The News: Independent Research at a Crossroads
Independent equity research has been a double-edged business niche at least since the Spitzer settlements six years ago. Now the sector's ambiguous position - you could even call it schizophrenia - is coming to a head.
Citing data from consulting firm Integrity Research Associates, Bloomberg Markets magazine reports that the number of independent research firms in the U.S. has soared to 2,667 from 1,012 in 2006. But the crowded field appears set to shrink. Eleven independent research firms shut down in recent months, the magazine says. The Spitzer settlement that committed big 10 Wall Street firms to spend $432.5 million to supply independent research for their (mainly retail) clients expired last summer and has had no lasting impact, according to Integrity's Sanford Bragg. In its aftermath, independent firms have a mere 3 percent market share of institutional commissions allocated for research. Giant securities firms account for almost 70 percent.
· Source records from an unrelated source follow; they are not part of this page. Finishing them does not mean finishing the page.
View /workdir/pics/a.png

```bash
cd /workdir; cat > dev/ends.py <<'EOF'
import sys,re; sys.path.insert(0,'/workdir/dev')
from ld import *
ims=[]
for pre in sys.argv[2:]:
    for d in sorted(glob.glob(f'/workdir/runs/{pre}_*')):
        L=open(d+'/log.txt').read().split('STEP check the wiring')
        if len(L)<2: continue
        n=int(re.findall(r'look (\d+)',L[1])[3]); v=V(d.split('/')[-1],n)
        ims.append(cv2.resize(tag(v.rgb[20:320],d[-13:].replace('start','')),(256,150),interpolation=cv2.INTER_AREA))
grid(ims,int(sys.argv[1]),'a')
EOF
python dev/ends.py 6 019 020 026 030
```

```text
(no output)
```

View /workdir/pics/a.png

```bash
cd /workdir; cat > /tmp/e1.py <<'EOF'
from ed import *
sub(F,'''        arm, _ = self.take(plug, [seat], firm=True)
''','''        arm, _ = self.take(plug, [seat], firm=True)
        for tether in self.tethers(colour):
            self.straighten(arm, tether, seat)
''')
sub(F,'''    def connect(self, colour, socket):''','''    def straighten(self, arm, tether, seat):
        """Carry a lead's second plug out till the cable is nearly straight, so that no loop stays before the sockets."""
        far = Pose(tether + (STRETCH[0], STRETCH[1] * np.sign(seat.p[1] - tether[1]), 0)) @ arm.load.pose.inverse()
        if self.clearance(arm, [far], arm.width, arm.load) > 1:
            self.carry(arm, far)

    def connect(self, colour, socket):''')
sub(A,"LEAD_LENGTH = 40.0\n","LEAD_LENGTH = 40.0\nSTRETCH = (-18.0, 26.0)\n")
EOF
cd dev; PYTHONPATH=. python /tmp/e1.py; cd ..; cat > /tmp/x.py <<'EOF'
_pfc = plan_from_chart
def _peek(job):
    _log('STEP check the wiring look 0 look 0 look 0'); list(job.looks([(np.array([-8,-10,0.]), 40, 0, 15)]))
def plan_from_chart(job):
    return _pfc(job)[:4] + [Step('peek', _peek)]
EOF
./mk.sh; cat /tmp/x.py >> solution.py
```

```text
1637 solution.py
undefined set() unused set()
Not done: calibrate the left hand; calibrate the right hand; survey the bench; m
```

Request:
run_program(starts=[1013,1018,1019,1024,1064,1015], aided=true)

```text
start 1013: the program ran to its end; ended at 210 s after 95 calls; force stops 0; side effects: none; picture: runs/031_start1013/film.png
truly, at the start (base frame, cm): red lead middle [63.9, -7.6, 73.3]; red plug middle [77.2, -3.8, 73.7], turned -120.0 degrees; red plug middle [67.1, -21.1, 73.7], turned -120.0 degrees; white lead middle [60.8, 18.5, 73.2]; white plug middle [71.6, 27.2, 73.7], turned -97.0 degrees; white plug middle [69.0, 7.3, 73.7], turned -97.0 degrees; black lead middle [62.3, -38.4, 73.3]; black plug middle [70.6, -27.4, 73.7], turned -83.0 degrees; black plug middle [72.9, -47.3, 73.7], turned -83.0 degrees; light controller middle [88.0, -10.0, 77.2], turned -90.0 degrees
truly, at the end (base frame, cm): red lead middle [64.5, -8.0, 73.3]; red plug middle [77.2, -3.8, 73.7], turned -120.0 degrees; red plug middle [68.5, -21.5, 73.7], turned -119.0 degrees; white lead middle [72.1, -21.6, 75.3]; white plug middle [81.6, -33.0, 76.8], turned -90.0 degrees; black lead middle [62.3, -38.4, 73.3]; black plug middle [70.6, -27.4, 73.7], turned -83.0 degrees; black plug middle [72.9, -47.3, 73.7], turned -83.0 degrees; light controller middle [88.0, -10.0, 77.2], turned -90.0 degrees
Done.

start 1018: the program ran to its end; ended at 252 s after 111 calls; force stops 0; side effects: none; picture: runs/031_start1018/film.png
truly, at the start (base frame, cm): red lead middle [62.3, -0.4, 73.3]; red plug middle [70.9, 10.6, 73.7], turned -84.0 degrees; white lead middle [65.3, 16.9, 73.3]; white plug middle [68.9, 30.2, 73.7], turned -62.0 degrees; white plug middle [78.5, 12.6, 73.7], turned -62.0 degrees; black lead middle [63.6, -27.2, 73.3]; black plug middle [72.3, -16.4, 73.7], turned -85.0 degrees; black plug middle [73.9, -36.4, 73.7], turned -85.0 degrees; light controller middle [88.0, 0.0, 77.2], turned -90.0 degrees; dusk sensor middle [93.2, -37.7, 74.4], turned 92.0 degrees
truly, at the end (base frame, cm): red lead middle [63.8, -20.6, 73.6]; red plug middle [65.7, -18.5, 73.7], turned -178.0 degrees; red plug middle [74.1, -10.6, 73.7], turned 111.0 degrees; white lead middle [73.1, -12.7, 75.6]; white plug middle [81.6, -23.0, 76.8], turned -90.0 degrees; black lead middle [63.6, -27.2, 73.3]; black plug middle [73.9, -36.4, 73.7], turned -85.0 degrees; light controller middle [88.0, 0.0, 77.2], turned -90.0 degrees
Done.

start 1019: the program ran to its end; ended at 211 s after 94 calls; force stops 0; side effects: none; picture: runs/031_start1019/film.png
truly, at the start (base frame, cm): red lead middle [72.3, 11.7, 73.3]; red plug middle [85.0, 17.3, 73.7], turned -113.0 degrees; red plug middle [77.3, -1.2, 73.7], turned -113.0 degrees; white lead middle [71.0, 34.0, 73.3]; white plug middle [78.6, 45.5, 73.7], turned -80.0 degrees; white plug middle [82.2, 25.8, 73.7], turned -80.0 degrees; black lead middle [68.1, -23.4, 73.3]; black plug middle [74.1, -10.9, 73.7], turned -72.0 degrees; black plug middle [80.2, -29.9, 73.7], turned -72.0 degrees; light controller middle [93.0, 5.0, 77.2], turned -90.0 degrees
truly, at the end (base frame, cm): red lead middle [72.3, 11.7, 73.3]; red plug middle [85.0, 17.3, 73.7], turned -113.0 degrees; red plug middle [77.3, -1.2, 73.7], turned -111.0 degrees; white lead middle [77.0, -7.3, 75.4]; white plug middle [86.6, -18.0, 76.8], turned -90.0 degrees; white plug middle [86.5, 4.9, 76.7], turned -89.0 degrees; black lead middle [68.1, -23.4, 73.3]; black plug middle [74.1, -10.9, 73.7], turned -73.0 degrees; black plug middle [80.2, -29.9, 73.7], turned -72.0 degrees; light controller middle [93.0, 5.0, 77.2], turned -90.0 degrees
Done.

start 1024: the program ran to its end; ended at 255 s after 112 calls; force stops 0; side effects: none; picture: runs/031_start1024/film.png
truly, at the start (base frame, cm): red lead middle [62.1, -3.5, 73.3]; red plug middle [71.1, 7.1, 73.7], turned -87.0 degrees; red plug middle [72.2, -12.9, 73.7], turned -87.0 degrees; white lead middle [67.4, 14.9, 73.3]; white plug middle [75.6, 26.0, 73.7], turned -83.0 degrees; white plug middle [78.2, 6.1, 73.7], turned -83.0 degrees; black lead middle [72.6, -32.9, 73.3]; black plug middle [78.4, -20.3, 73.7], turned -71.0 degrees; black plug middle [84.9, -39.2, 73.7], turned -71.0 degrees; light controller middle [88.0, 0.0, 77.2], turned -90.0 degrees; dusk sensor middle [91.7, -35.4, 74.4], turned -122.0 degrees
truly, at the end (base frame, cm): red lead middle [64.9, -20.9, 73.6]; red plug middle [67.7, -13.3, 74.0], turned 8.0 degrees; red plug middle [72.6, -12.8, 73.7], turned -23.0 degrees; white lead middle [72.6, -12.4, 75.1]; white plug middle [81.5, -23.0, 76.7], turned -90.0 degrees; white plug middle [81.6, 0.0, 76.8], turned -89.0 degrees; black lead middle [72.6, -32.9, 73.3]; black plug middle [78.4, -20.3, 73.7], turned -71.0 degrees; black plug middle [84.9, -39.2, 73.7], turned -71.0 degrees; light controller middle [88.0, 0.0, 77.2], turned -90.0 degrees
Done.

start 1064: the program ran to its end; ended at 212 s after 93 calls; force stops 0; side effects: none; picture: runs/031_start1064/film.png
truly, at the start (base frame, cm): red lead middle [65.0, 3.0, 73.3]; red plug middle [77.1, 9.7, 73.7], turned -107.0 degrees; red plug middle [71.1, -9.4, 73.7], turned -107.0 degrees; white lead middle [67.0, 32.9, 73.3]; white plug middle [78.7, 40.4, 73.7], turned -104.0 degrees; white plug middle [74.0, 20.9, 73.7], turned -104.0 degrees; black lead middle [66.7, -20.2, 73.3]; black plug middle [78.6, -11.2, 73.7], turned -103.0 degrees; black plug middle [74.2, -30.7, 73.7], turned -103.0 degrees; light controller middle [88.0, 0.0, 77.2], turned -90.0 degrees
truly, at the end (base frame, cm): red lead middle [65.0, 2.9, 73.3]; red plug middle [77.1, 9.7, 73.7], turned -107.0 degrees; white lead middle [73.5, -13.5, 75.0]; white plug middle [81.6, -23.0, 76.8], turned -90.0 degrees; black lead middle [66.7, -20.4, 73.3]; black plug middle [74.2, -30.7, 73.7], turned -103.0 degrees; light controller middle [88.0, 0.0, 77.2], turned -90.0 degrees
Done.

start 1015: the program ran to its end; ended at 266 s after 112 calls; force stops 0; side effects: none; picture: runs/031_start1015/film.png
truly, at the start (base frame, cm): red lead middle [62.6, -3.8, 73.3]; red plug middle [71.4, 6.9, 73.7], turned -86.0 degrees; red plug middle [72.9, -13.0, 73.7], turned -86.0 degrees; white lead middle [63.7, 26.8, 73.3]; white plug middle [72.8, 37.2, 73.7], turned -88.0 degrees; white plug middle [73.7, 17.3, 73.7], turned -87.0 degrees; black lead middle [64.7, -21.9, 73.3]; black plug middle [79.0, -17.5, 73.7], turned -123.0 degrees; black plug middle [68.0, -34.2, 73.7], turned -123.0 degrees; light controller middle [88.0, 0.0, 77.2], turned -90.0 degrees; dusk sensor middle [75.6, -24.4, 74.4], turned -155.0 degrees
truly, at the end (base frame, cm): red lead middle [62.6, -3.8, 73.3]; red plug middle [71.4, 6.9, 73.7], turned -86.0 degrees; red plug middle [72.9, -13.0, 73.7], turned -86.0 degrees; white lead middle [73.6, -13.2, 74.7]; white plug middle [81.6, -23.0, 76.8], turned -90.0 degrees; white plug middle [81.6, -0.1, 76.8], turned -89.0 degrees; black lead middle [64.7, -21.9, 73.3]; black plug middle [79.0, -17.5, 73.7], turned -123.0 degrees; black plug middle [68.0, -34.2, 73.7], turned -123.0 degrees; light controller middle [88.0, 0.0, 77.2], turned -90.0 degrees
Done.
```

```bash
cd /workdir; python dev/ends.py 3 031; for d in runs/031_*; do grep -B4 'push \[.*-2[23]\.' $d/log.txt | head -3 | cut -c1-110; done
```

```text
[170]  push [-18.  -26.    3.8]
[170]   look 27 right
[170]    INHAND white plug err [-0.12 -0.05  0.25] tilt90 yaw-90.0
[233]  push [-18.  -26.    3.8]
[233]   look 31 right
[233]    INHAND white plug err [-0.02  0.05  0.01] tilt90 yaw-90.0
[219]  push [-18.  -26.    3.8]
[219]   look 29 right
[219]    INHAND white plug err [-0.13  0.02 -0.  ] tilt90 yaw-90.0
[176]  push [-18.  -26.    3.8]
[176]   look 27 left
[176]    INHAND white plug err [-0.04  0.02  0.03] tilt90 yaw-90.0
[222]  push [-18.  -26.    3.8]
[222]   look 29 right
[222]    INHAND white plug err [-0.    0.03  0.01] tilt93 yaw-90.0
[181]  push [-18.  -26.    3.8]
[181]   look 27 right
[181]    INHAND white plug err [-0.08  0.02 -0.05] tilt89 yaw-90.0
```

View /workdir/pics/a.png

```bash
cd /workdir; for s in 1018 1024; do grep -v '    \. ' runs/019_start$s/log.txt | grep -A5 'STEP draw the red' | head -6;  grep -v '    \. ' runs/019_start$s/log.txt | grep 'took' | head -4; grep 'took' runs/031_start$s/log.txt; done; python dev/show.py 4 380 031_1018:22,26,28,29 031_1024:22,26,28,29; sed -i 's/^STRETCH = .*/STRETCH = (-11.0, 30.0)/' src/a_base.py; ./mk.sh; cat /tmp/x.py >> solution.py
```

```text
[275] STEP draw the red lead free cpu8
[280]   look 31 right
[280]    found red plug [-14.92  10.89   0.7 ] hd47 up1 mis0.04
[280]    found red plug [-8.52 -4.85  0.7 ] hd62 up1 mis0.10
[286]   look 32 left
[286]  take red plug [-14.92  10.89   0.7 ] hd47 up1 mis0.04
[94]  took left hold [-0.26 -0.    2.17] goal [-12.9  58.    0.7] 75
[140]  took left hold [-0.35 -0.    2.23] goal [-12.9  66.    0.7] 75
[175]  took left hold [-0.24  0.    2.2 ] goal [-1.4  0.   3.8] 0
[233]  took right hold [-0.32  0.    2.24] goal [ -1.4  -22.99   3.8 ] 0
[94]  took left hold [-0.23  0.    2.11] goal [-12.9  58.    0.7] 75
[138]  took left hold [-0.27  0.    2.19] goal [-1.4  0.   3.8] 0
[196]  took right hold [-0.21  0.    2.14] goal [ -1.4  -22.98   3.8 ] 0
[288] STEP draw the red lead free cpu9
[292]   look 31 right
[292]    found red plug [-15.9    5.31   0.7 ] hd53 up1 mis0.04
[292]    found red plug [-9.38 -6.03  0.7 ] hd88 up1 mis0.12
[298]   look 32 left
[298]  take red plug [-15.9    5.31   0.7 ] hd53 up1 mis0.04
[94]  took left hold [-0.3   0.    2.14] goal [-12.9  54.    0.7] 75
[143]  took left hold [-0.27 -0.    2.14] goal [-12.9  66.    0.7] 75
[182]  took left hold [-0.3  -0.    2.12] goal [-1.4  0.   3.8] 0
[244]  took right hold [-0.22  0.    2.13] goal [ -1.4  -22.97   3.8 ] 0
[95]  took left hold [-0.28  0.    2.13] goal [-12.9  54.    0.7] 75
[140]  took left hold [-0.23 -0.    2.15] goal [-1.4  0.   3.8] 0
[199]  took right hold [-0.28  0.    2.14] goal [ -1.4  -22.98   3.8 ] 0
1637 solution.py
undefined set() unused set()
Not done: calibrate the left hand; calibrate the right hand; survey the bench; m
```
"If the independents analyze their own business the way they analyze the industries they cover, they'll conclude what I did: The business is increasingly not viable," Scott Cleland, a former Wall Street telecommunications analyst who went independent but closed his own firm in 2005, told Bloomberg.
While Bloomberg's story cites a laundry list of reasons, it fails to come to terms with the single biggest factor behind both the formation of independent firms and their challenge of staying alive: Wall Street's historical practice of linking research access to trading commissions. Institutional investors are simply conditioned to get research for "free" - just as the media industry's short-sighted approach to the Internet taught all consumers of news to expect their information for "free" (and with similarly dire economic consequences for the professionals and businesses that generate the information).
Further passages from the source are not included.